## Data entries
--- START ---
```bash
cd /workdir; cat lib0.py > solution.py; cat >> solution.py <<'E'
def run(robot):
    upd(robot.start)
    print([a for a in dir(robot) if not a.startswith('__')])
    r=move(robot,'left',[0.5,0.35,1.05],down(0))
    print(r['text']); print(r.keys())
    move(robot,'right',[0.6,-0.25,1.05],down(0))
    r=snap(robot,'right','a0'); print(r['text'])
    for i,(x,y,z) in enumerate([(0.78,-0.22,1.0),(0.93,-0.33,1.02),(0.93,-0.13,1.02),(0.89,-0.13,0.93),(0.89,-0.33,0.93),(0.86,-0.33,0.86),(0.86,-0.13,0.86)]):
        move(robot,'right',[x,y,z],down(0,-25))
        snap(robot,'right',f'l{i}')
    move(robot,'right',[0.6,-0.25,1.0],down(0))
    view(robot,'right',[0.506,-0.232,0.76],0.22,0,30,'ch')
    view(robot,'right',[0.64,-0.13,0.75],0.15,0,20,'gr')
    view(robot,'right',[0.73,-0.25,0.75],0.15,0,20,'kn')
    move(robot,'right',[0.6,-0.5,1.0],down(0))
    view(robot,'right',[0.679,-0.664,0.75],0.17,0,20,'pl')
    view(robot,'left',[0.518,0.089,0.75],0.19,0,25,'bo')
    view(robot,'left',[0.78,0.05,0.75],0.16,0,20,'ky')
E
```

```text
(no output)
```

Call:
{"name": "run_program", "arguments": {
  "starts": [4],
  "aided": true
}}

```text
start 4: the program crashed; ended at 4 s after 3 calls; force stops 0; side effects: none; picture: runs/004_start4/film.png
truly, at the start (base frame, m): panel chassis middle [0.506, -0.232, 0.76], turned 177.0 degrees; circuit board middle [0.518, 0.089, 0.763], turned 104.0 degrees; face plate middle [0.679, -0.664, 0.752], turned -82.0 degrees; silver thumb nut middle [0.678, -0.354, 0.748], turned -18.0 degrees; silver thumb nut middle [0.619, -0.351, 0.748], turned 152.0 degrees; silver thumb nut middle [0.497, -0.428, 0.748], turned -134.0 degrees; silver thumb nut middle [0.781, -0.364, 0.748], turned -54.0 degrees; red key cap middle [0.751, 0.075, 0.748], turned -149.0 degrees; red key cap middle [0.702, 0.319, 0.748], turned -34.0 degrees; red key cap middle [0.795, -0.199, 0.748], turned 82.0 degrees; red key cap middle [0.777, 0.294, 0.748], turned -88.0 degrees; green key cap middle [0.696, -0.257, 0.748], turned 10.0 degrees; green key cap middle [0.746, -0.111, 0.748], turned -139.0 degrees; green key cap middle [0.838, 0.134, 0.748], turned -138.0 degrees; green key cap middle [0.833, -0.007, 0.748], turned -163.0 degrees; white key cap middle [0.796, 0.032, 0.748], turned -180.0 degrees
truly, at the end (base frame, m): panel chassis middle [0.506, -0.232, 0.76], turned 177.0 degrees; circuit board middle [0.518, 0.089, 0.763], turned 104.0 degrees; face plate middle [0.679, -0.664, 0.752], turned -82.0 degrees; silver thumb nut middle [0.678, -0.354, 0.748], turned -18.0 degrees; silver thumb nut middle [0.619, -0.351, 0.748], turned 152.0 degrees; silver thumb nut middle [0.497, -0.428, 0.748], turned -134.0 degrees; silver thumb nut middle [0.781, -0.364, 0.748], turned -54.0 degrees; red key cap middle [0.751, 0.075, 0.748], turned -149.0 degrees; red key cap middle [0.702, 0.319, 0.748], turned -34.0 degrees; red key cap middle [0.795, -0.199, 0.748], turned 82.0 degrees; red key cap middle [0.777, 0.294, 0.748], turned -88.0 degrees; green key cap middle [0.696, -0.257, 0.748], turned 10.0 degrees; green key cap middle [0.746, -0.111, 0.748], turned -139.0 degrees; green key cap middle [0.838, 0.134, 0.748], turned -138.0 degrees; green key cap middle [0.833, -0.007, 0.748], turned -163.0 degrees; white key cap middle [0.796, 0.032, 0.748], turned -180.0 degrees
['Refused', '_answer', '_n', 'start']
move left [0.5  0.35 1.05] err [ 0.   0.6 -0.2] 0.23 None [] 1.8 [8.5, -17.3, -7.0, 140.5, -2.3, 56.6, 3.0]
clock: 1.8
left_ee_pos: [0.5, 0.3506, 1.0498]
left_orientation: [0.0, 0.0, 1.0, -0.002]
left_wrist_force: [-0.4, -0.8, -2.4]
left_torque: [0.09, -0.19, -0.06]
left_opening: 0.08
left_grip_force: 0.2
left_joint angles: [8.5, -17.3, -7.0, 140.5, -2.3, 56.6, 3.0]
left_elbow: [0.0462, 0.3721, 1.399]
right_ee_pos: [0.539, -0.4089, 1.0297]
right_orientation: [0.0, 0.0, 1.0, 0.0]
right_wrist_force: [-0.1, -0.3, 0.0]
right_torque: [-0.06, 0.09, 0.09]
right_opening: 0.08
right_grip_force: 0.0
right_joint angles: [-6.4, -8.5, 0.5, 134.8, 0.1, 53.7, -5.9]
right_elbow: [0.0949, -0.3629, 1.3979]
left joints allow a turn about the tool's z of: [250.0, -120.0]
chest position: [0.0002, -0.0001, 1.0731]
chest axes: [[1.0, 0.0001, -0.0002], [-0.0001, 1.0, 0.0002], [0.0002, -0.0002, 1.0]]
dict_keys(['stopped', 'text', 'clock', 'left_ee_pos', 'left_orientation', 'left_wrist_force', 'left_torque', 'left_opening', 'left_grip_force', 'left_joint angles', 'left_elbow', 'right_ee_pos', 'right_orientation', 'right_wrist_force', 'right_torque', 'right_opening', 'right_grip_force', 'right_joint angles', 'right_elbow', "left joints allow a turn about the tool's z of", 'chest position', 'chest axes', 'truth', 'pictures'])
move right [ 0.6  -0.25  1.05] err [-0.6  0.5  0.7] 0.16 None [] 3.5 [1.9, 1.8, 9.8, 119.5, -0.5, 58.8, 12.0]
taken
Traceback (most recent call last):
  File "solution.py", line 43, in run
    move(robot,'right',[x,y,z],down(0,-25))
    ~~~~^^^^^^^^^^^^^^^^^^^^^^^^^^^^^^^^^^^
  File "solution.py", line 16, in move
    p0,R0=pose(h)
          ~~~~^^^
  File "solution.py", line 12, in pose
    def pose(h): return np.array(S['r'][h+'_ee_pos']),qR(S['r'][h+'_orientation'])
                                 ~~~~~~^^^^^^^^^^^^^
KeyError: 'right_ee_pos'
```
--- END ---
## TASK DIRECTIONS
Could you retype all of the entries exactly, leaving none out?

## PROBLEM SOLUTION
```bash
cd /workdir; cat lib0.py > solution.py; cat >> solution.py <<'E'
def run(robot):
    upd(robot.start)
    print([a for a in dir(robot) if not a.startswith('__')])
    r=move(robot,'left',[0.5,0.35,1.05],down(0))
    print(r['text']); print(r.keys())
    move(robot,'right',[0.6,-0.25,1.05],down(0))
    r=snap(robot,'right','a0'); print(r['text'])
    for i,(x,y,z) in enumerate([(0.78,-0.22,1.0),(0.93,-0.33,1.02),(0.93,-0.13,1.02),(0.89,-0.13,0.93),(0.89,-0.33,0.93),(0.86,-0.33,0.86),(0.86,-0.13,0.86)]):
        move(robot,'right',[x,y,z],down(0,-25))
        snap(robot,'right',f'l{i}')
    move(robot,'right',[0.6,-0.25,1.0],down(0))
    view(robot,'right',[0.506,-0.232,0.76],0.22,0,30,'ch')
    view(robot,'right',[0.64,-0.13,0.75],0.15,0,20,'gr')
    view(robot,'right',[0.73,-0.25,0.75],0.15,0,20,'kn')
    move(robot,'right',[0.6,-0.5,1.0],down(0))
    view(robot,'right',[0.679,-0.664,0.75],0.17,0,20,'pl')
    view(robot,'left',[0.518,0.089,0.75],0.19,0,25,'bo')
    view(robot,'left',[0.78,0.05,0.75],0.16,0,20,'ky')
E
```

```text
(no output)
```

Call:
{"name": "run_program", "arguments": {
  "starts": [4],
  "aided": true
}}

```text
start 4: the program crashed; ended at 4 s after 3 calls; force stops 0; side effects: none; picture: runs/004_start4/film.png
truly, at the start (base frame, m): panel chassis middle [0.506, -0.232, 0.76], turned 177.0 degrees; circuit board middle [0.518, 0.089, 0.763], turned 104.0 degrees; face plate middle [0.679, -0.664, 0.752], turned -82.0 degrees; silver thumb nut middle [0.678, -0.354, 0.748], turned -18.0 degrees; silver thumb nut middle [0.619, -0.351, 0.748], turned 152.0 degrees; silver thumb nut middle [0.497, -0.428, 0.748], turned -134.0 degrees; silver thumb nut middle [0.781, -0.364, 0.748], turned -54.0 degrees; red key cap middle [0.751, 0.075, 0.748], turned -149.0 degrees; red key cap middle [0.702, 0.319, 0.748], turned -34.0 degrees; red key cap middle [0.795, -0.199, 0.748], turned 82.0 degrees; red key cap middle [0.777, 0.294, 0.748], turned -88.0 degrees; green key cap middle [0.696, -0.257, 0.748], turned 10.0 degrees; green key cap middle [0.746, -0.111, 0.748], turned -139.0 degrees; green key cap middle [0.838, 0.134, 0.748], turned -138.0 degrees; green key cap middle [0.833, -0.007, 0.748], turned -163.0 degrees; white key cap middle [0.796, 0.032, 0.748], turned -180.0 degrees
truly, at the end (base frame, m): panel chassis middle [0.506, -0.232, 0.76], turned 177.0 degrees; circuit board middle [0.518, 0.089, 0.763], turned 104.0 degrees; face plate middle [0.679, -0.664, 0.752], turned -82.0 degrees; silver thumb nut middle [0.678, -0.354, 0.748], turned -18.0 degrees; silver thumb nut middle [0.619, -0.351, 0.748], turned 152.0 degrees; silver thumb nut middle [0.497, -0.428, 0.748], turned -134.0 degrees; silver thumb nut middle [0.781, -0.364, 0.748], turned -54.0 degrees; red key cap middle [0.751, 0.075, 0.748], turned -149.0 degrees; red key cap middle [0.702, 0.319, 0.748], turned -34.0 degrees; red key cap middle [0.795, -0.199, 0.748], turned 82.0 degrees; red key cap middle [0.777, 0.294, 0.748], turned -88.0 degrees; green key cap middle [0.696, -0.257, 0.748], turned 10.0 degrees; green key cap middle [0.746, -0.111, 0.748], turned -139.0 degrees; green key cap middle [0.838, 0.134, 0.748], turned -138.0 degrees; green key cap middle [0.833, -0.007, 0.748], turned -163.0 degrees; white key cap middle [0.796, 0.032, 0.748], turned -180.0 degrees
['Refused', '_answer', '_n', 'start']
move left [0.5  0.35 1.05] err [ 0.   0.6 -0.2] 0.23 None [] 1.8 [8.5, -17.3, -7.0, 140.5, -2.3, 56.6, 3.0]
clock: 1.8
left_ee_pos: [0.5, 0.3506, 1.0498]
left_orientation: [0.0, 0.0, 1.0, -0.002]
left_wrist_force: [-0.4, -0.8, -2.4]
left_torque: [0.09, -0.19, -0.06]
left_opening: 0.08
left_grip_force: 0.2
left_joint angles: [8.5, -17.3, -7.0, 140.5, -2.3, 56.6, 3.0]
left_elbow: [0.0462, 0.3721, 1.399]
right_ee_pos: [0.539, -0.4089, 1.0297]
right_orientation: [0.0, 0.0, 1.0, 0.0]
right_wrist_force: [-0.1, -0.3, 0.0]
right_torque: [-0.06, 0.09, 0.09]
right_opening: 0.08
right_grip_force: 0.0
right_joint angles: [-6.4, -8.5, 0.5, 134.8, 0.1, 53.7, -5.9]
right_elbow: [0.0949, -0.3629, 1.3979]
left joints allow a turn about the tool's z of: [250.0, -120.0]
chest position: [0.0002, -0.0001, 1.0731]
chest axes: [[1.0, 0.0001, -0.0002], [-0.0001, 1.0, 0.0002], [0.0002, -0.0002, 1.0]]
dict_keys(['stopped', 'text', 'clock', 'left_ee_pos', 'left_orientation', 'left_wrist_force', 'left_torque', 'left_opening', 'left_grip_force', 'left_joint angles', 'left_elbow', 'right_ee_pos', 'right_orientation', 'right_wrist_force', 'right_torque', 'right_opening', 'right_grip_force', 'right_joint angles', 'right_elbow', "left joints allow a turn about the tool's z of", 'chest position', 'chest axes', 'truth', 'pictures'])
move right [ 0.6  -0.25  1.05] err [-0.6  0.5  0.7] 0.16 None [] 3.5 [1.9, 1.8, 9.8, 119.5, -0.5, 58.8, 12.0]
taken
Traceback (most recent call last):
  File "solution.py", line 43, in run
    move(robot,'right',[x,y,z],down(0,-25))
    ~~~~^^^^^^^^^^^^^^^^^^^^^^^^^^^^^^^^^^^
  File "solution.py", line 16, in move
    p0,R0=pose(h)
          ~~~~^^^
  File "solution.py", line 12, in pose
    def pose(h): return np.array(S['r'][h+'_ee_pos']),qR(S['r'][h+'_orientation'])
                                 ~~~~~~^^^^^^^^^^^^^
KeyError: 'right_ee_pos'
```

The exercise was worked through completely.